Sometimes, I am inspired to work with an entirely new imaginative imagery, just as I might for a painting. Metaphors are powerful. Poetry, paintings, photographs and all manner of prompts for the imagination help the process. I offer all these in spiritual direction depending on a person’s preferences and if they resonate, they’re sure to have come from the Holy Spirit.
Retreats
Discernment is a key part of the Spiritual Exercises of St Ignatius, a retreat designed to assist people make “elections” or big life choices. The retreat can be completed residentially worldwide in 30 days, or as a “retreat in daily life” which is a deeply personal and transformational journey that typically takes a year to 18 months. It looks like an hour a day of prayer and a weekly meeting with a spiritual director. The experience is a weaving of scriptural and theological prompts with events in daily life revealing new levels of understanding of God’s grace and interest.

Freeing
Freedom and detachment are core to the Exercises, but are also useful in general spiritual direction.
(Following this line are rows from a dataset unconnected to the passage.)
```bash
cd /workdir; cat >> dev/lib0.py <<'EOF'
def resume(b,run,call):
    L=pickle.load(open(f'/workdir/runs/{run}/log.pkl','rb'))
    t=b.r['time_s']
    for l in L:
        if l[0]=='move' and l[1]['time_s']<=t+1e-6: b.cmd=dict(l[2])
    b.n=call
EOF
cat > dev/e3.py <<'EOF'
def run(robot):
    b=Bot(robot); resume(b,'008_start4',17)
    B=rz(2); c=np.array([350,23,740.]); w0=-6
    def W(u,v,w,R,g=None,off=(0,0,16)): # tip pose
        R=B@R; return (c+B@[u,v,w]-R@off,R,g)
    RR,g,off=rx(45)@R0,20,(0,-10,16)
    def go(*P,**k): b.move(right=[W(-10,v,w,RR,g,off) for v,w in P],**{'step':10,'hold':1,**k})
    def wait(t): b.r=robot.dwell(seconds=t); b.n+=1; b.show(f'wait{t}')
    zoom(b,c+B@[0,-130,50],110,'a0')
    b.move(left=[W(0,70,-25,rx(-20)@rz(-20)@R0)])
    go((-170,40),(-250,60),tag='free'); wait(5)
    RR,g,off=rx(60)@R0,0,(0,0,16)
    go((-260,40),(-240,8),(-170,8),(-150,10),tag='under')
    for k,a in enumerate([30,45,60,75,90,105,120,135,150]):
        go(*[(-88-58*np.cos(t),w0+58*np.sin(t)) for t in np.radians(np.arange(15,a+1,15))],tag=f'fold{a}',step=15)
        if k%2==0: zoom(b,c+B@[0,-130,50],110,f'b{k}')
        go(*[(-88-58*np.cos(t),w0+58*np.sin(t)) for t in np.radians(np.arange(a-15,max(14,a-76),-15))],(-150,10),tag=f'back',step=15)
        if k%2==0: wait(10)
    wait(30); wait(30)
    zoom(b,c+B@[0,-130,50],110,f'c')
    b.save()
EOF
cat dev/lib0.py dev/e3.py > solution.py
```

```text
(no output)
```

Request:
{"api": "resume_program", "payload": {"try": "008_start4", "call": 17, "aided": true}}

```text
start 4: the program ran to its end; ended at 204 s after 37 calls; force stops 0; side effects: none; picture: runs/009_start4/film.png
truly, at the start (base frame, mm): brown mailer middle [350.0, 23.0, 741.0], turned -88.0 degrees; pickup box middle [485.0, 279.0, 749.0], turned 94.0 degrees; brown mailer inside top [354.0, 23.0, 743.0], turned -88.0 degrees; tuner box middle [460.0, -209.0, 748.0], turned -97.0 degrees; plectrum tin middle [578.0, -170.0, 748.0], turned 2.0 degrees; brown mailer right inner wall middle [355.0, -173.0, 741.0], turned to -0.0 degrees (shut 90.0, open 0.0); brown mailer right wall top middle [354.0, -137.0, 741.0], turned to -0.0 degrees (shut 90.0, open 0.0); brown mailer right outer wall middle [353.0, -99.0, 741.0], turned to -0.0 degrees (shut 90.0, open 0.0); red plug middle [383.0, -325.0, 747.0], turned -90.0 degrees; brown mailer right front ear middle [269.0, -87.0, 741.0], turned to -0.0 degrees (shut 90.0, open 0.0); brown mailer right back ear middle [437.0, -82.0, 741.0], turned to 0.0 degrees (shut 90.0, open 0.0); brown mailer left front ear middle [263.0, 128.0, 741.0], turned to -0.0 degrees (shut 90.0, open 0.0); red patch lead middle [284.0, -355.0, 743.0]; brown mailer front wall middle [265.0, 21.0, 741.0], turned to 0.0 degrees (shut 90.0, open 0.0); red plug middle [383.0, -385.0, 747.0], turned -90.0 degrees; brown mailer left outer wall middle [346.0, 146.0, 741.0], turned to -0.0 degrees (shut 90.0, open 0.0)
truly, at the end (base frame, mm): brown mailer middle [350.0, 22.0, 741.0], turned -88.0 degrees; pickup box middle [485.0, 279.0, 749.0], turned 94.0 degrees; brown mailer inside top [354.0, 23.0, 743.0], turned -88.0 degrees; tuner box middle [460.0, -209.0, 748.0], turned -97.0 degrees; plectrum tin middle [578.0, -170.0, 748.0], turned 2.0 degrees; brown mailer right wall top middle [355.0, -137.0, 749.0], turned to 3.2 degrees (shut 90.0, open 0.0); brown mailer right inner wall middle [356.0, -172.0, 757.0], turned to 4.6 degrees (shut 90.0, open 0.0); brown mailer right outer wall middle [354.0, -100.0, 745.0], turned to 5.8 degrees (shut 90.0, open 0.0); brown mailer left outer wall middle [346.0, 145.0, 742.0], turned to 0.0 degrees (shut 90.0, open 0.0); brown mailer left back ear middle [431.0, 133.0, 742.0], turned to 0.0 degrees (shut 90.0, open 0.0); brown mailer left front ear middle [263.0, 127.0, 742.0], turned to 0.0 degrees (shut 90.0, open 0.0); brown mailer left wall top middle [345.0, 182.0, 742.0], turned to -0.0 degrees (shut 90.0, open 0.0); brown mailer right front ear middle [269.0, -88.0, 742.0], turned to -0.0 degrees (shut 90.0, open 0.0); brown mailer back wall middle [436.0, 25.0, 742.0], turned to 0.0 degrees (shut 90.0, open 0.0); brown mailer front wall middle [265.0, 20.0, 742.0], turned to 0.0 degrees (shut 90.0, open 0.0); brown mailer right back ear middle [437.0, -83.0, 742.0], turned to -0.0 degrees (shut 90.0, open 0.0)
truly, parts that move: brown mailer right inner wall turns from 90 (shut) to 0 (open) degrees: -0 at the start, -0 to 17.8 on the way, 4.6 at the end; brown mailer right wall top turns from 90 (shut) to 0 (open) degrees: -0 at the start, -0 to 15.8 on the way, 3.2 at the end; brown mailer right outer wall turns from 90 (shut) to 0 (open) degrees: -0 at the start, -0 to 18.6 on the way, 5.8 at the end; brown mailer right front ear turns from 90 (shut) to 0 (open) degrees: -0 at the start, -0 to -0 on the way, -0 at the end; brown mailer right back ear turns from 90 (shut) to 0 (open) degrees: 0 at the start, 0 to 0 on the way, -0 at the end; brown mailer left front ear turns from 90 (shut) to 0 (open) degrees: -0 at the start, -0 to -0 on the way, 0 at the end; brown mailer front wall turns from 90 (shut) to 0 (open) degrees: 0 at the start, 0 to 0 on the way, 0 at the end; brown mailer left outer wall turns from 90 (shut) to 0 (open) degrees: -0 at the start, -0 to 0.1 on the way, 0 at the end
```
Freedom has certainly always been a core value for me. Detachment was new, but it’s application liberated me from the (di)stress so endemic in our world today.
Transformative
Each SD conversation seeks to be a transformative process of shifting from surface, matter-of-fact activity and consciousness. Ignatian Spirituality is particularly suited to this, as well as being road-tested for centuries. Direction is found in more interior, sometimes meditative, levels of awareness of the spiritual dimensions of our lives. For many, that includes God and an important early question for me in any SD partnership is “who is God to you?” For any human being, the answer encompasses their purpose, meaning, vision, motivations and potential for growth.